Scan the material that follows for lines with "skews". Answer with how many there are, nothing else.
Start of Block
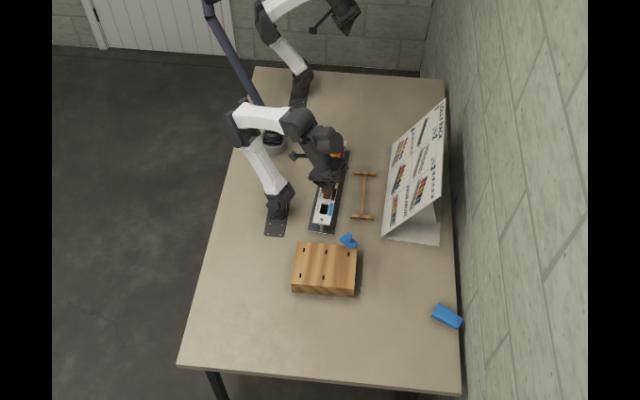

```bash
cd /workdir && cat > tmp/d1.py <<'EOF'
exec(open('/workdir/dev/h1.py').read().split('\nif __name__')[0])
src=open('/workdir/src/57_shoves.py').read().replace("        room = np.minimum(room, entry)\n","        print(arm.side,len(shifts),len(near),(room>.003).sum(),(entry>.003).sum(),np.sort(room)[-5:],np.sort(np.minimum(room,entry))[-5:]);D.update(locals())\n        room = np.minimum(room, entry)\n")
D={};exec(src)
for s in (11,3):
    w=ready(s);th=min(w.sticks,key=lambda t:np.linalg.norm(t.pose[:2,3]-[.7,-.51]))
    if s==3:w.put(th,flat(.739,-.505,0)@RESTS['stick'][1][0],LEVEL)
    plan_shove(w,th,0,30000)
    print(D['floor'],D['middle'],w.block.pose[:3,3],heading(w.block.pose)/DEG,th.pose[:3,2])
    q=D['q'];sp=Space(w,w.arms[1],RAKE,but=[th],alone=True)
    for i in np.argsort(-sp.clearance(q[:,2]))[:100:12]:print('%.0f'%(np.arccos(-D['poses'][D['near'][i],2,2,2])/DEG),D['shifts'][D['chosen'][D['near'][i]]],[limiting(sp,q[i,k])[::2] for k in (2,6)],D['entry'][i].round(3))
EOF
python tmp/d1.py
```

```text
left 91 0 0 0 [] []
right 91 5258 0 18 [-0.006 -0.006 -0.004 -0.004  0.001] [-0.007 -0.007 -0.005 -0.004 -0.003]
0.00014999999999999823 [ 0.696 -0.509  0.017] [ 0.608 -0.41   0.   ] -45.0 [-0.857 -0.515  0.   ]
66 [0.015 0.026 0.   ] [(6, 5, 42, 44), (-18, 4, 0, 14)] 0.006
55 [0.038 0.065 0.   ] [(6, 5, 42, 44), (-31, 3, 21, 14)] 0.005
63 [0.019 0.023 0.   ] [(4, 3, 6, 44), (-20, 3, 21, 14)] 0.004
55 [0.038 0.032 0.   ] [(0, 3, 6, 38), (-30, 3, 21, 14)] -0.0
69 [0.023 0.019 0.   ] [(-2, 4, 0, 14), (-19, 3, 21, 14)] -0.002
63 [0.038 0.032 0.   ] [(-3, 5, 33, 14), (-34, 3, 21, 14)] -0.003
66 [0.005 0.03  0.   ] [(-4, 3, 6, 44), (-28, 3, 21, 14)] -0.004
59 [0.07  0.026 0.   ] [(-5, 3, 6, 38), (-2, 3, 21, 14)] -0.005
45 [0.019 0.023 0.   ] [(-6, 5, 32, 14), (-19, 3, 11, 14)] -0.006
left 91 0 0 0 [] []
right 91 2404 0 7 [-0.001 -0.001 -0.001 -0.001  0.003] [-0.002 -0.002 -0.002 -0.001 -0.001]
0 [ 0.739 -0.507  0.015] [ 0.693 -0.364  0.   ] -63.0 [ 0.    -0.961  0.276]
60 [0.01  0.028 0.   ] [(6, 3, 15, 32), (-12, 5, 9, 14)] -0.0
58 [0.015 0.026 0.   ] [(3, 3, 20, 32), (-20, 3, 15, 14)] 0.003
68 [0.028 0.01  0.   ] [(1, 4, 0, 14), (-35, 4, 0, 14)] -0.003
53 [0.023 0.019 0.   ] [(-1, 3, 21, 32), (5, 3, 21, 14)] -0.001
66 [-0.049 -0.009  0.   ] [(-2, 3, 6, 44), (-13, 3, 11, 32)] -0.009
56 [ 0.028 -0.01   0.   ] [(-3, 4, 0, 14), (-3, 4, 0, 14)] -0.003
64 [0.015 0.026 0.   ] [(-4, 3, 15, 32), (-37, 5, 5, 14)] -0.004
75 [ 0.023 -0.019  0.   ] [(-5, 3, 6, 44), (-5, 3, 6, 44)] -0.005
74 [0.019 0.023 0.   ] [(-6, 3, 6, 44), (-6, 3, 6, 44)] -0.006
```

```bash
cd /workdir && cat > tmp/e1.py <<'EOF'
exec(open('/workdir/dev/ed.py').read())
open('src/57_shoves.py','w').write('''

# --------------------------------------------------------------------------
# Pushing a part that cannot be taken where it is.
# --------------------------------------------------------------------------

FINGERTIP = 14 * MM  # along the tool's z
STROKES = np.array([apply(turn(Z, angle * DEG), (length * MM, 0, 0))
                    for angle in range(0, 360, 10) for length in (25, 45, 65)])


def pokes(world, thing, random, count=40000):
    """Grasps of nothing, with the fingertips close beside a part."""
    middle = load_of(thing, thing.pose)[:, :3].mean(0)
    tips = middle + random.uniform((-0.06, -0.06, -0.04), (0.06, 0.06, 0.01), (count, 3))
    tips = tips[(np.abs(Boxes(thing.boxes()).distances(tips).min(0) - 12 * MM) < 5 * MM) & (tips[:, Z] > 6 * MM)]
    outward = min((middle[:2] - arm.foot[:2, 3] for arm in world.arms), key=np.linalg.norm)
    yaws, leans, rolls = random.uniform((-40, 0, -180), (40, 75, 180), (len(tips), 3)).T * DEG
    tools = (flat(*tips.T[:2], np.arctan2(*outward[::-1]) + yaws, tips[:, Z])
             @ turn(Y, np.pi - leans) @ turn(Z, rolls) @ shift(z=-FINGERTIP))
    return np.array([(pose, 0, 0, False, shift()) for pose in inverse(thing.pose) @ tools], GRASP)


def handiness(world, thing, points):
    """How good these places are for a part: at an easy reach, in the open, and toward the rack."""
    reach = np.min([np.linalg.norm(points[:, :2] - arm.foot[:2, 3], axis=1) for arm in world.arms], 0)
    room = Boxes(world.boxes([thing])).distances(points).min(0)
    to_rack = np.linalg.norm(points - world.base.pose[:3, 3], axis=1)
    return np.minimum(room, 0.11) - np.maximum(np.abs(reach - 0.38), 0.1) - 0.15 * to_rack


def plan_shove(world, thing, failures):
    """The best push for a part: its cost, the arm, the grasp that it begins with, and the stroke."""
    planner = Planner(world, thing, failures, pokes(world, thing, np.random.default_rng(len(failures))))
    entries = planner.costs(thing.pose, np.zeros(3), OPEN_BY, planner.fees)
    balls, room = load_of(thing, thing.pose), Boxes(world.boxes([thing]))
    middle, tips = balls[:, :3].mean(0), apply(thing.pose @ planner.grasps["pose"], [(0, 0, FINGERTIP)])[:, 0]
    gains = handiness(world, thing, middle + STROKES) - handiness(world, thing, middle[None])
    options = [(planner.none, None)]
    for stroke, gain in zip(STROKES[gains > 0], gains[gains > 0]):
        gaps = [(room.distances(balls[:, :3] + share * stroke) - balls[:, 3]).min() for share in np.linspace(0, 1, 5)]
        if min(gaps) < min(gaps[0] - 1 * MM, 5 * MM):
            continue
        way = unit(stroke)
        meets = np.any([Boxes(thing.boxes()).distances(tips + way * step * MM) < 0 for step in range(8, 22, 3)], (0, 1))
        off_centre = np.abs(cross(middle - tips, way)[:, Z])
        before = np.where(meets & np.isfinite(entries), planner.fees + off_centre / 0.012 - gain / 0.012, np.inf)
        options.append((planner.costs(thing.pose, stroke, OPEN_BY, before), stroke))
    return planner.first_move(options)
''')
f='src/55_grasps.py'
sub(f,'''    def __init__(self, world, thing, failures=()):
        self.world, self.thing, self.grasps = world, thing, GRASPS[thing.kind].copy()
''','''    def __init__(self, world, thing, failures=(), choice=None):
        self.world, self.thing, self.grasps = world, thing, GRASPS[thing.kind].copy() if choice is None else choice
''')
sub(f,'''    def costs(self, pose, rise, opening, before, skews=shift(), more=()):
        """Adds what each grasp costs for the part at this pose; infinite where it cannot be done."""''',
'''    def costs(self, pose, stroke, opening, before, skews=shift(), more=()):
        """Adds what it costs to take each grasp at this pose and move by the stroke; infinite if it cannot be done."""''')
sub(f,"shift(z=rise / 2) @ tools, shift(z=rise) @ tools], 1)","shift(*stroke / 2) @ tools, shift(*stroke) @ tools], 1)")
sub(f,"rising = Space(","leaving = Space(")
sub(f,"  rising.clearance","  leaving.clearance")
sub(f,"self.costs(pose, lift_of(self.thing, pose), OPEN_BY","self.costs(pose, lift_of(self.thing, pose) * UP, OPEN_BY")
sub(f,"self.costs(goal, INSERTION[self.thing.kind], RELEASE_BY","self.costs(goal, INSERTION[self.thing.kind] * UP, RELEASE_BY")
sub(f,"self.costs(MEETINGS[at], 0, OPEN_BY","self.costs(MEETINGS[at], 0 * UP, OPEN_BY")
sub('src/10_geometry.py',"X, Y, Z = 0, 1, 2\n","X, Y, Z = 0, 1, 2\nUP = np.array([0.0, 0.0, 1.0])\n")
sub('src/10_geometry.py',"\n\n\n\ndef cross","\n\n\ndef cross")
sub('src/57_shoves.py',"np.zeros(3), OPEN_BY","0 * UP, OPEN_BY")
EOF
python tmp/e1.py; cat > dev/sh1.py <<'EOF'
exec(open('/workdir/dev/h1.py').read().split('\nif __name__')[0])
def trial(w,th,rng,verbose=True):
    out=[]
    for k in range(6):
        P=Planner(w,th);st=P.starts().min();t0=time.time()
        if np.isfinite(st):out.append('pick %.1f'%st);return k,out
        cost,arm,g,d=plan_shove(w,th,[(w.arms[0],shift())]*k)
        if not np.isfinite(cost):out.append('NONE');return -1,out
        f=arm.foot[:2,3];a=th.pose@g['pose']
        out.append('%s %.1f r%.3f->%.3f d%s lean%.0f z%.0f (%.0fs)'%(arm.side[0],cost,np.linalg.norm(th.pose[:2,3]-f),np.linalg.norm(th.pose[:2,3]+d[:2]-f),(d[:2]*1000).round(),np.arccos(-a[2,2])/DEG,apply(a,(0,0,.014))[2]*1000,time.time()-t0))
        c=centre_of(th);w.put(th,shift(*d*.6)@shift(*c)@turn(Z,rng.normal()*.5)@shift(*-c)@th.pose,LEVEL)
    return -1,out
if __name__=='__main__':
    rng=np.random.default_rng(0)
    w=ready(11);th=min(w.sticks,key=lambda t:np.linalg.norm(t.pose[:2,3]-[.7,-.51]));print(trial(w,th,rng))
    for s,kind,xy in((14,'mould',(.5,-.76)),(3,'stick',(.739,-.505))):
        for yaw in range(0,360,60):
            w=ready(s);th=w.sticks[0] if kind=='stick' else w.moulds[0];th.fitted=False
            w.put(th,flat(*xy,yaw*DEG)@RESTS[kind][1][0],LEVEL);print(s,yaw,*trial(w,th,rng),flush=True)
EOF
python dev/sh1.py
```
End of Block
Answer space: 2